Dmitri Shostakovich (Getty Images)

Searching for the funny notes

Dmitri Shostakovich: Premiere recordings (Naxos)

Lebrecht's Album of the Week

★★

I was almost put off listening to this album by a cover note announcing that “Shostakovich was known for his fun-loving attitude during his early years as a composer”. A fun guy, right? In his first decade as a composer he was too busy to have much fun and any time later he was oppressed. Any humour he showed was of the gallows variety.

What we have here is a clutch of film and theatre music, some of it reconstructed by the conductor Mark Fitz-Gerald. None is top-drawer Shostakovich. Interludes to Bezymensky’s 1929 comedy The Shot veer between reckless experimentation and deadline hack-work, at times embarrassingly so. Incidental music to Balzac’s Human Comedy, dating from 1933-34, is marginally more sophisticated though lacking the composer’s mature thumbprint.

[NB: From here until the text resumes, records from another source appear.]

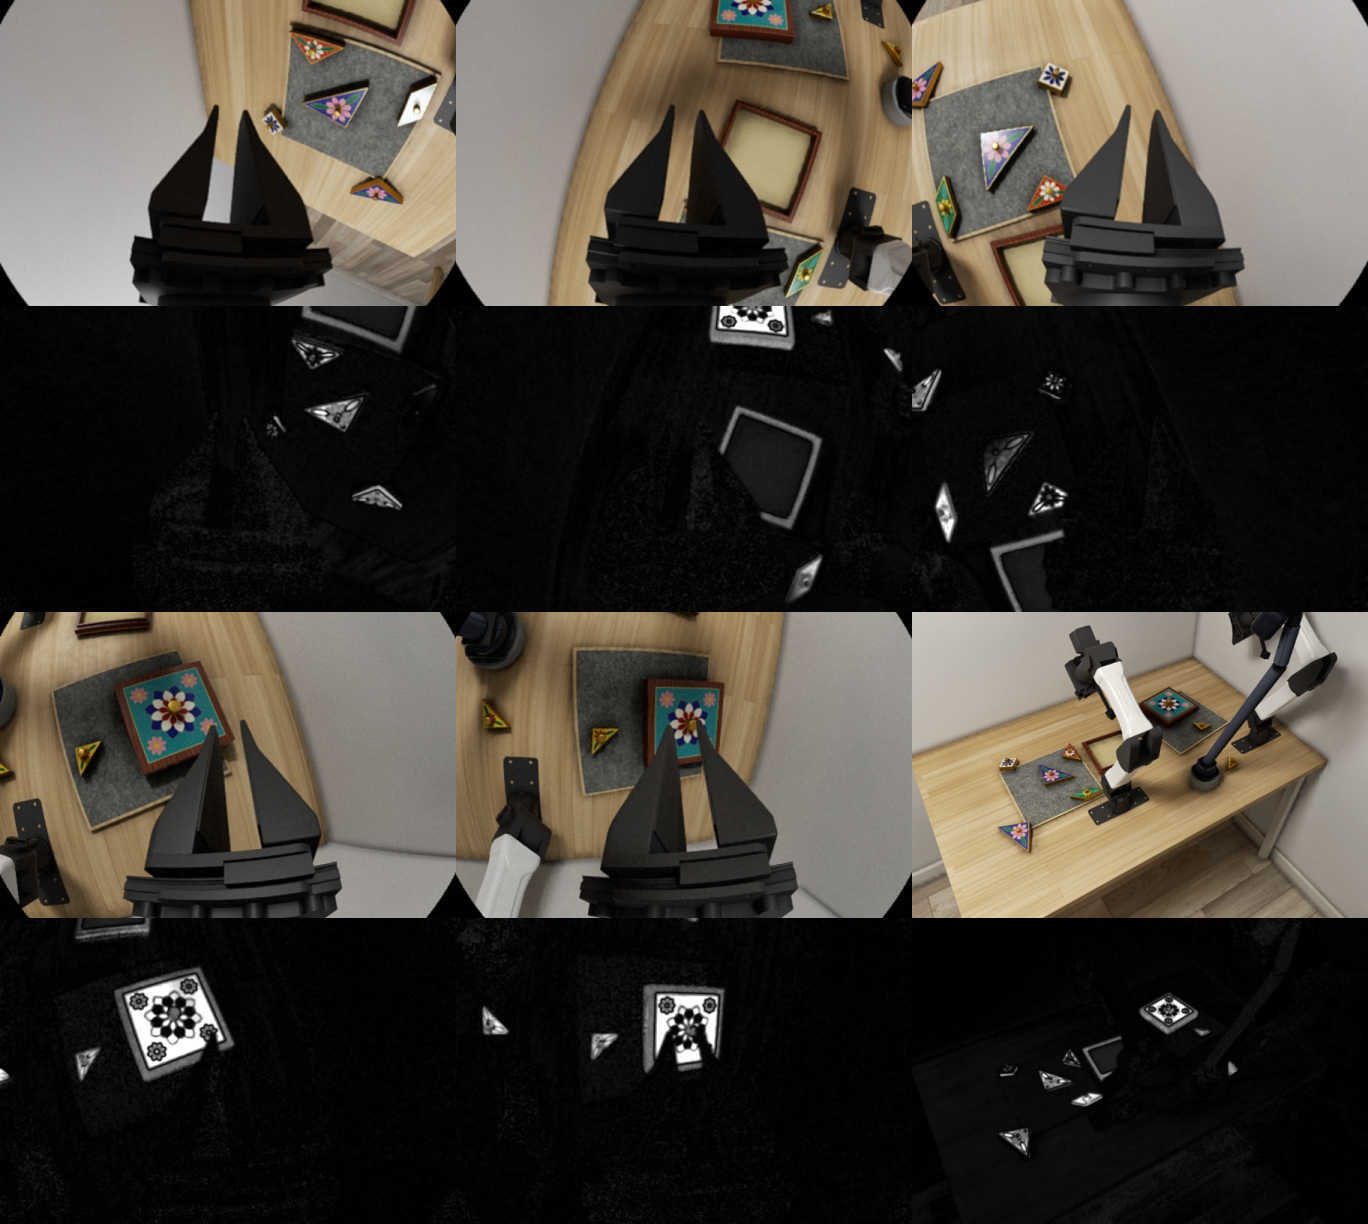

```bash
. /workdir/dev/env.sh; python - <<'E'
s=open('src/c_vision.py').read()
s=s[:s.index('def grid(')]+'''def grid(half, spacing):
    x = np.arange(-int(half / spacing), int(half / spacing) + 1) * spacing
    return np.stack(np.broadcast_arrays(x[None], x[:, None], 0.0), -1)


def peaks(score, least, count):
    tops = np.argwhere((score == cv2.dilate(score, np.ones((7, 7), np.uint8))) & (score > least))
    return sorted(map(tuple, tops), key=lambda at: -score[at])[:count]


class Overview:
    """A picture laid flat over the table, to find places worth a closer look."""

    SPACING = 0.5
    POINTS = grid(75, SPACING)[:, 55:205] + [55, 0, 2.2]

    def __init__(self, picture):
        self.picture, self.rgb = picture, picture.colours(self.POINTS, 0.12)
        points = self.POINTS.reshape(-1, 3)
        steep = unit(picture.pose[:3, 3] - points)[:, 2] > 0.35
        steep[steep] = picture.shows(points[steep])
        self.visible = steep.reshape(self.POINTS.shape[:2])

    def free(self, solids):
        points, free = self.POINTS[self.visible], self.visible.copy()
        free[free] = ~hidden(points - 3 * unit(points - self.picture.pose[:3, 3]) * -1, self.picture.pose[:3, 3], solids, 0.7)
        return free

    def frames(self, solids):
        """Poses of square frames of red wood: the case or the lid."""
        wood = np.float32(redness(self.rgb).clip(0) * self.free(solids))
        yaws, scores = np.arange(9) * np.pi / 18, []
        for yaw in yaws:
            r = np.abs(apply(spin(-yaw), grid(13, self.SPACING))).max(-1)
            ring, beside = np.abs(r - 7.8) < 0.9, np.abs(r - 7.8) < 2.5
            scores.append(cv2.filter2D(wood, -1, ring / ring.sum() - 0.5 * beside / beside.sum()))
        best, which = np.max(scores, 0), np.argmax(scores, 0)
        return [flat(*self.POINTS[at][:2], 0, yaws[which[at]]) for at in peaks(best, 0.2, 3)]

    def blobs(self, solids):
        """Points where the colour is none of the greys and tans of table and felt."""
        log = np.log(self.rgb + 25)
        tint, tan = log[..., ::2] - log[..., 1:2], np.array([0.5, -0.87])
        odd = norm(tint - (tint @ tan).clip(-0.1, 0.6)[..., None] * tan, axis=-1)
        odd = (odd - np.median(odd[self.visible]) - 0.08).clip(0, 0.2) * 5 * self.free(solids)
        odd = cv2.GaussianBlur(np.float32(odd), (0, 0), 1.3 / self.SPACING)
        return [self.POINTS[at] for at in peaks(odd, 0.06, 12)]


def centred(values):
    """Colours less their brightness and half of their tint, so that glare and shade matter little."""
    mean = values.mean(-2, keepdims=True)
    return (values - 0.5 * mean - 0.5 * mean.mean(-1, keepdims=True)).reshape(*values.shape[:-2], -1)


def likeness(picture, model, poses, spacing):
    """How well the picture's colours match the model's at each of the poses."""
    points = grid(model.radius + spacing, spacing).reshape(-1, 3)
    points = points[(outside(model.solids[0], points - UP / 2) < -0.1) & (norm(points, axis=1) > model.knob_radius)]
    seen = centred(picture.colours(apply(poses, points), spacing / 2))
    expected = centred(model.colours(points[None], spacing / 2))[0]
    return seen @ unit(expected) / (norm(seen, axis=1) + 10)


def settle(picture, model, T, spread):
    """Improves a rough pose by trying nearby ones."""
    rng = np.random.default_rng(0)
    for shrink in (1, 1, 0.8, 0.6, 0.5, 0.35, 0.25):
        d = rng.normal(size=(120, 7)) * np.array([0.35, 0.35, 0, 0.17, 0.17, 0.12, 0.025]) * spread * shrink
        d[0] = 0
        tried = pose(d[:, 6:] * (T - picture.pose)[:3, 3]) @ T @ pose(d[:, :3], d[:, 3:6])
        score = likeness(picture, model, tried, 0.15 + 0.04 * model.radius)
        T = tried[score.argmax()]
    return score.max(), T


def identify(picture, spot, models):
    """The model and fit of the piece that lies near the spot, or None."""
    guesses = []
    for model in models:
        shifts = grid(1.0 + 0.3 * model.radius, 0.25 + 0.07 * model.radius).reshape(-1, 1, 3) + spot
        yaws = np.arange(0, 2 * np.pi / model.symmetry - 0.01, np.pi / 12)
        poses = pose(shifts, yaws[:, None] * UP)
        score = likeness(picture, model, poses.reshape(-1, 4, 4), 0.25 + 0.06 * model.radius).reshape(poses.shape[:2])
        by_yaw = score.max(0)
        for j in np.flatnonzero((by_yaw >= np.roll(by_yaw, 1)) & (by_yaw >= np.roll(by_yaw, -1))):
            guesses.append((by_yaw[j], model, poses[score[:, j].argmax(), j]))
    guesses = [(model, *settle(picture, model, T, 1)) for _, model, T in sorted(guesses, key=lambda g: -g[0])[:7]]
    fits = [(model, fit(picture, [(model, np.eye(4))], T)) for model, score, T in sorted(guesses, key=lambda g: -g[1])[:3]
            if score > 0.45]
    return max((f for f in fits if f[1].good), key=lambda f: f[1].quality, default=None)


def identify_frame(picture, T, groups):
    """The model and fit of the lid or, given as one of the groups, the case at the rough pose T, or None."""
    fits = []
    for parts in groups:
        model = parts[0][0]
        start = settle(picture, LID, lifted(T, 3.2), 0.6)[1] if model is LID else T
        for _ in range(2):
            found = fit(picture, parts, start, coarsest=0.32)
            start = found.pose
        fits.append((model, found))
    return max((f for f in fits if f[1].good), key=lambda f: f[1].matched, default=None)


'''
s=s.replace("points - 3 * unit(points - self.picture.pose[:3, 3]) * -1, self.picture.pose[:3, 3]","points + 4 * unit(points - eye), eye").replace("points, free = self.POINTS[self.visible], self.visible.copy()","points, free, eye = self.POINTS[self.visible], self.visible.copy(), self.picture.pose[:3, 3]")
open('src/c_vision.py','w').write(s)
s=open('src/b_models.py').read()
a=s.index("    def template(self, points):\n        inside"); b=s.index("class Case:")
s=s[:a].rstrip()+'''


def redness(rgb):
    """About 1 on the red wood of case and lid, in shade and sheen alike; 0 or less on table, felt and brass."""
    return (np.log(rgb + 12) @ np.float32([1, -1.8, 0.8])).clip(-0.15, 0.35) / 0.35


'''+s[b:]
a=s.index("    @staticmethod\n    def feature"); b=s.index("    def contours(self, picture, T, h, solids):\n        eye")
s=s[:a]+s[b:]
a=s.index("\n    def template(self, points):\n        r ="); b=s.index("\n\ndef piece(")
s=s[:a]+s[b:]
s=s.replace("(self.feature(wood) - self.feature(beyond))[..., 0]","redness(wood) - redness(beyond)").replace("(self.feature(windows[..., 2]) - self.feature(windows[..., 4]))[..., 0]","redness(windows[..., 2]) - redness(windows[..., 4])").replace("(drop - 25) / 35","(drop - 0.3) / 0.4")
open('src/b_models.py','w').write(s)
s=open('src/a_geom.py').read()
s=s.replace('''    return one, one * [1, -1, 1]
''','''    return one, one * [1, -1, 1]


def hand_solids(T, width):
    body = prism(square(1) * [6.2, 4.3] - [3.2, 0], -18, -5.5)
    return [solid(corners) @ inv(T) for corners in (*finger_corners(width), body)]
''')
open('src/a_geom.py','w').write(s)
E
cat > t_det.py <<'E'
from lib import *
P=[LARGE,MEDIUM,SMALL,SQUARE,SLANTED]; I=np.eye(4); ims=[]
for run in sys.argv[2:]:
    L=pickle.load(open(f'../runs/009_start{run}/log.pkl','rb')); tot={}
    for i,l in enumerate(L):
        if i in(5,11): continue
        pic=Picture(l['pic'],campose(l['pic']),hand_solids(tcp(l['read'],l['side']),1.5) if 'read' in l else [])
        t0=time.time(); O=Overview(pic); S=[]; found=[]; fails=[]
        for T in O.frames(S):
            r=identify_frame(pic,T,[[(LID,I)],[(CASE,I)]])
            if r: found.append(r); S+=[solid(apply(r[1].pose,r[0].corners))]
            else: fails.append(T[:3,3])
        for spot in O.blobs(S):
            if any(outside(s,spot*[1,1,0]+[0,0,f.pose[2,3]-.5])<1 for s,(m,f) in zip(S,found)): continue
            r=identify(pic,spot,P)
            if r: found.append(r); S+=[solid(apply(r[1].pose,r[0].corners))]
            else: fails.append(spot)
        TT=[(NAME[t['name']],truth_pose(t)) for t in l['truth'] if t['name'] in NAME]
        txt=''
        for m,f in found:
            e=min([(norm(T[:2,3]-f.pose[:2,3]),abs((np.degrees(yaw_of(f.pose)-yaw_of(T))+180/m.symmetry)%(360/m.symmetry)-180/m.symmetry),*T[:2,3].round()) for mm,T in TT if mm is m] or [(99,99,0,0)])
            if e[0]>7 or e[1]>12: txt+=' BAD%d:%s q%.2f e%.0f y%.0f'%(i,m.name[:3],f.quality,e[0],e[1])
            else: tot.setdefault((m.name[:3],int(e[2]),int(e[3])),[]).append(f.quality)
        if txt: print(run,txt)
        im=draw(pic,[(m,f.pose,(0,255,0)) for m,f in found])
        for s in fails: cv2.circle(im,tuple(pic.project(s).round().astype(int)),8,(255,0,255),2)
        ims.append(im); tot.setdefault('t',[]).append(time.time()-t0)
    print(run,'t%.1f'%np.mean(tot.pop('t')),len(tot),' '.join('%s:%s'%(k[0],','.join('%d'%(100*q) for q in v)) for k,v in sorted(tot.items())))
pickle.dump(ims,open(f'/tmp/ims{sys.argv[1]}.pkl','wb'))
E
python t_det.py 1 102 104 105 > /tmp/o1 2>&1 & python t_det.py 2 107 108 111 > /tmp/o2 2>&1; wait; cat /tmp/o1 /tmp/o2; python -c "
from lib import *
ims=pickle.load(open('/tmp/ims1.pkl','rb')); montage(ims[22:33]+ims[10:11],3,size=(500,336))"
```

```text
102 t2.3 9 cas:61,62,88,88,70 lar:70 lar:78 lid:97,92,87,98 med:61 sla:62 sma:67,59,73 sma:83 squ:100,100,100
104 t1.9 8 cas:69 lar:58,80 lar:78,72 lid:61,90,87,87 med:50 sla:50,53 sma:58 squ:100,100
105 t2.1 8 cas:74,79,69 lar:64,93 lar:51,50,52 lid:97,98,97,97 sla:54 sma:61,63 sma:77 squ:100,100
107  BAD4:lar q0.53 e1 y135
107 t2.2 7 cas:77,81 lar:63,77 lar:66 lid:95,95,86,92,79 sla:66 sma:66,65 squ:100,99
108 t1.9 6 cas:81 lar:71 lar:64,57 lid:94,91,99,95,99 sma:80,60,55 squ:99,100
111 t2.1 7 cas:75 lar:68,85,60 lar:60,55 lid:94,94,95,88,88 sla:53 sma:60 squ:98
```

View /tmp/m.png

Three discarded options for The Nose opera have authentic vigour while a 1938 film score about the Karelian city of Vyborg is polished and competent, unmistakably filmic. The Malmo Opera chorus and orchestra perform well for Fitz-Gerald, but the accumulation of trivialities becomes wearing. I am as curious as anyone to know what Shostakovich was doing when he was not engaged in major works, but this collection is unenlightening in all but one respect: fun it was not.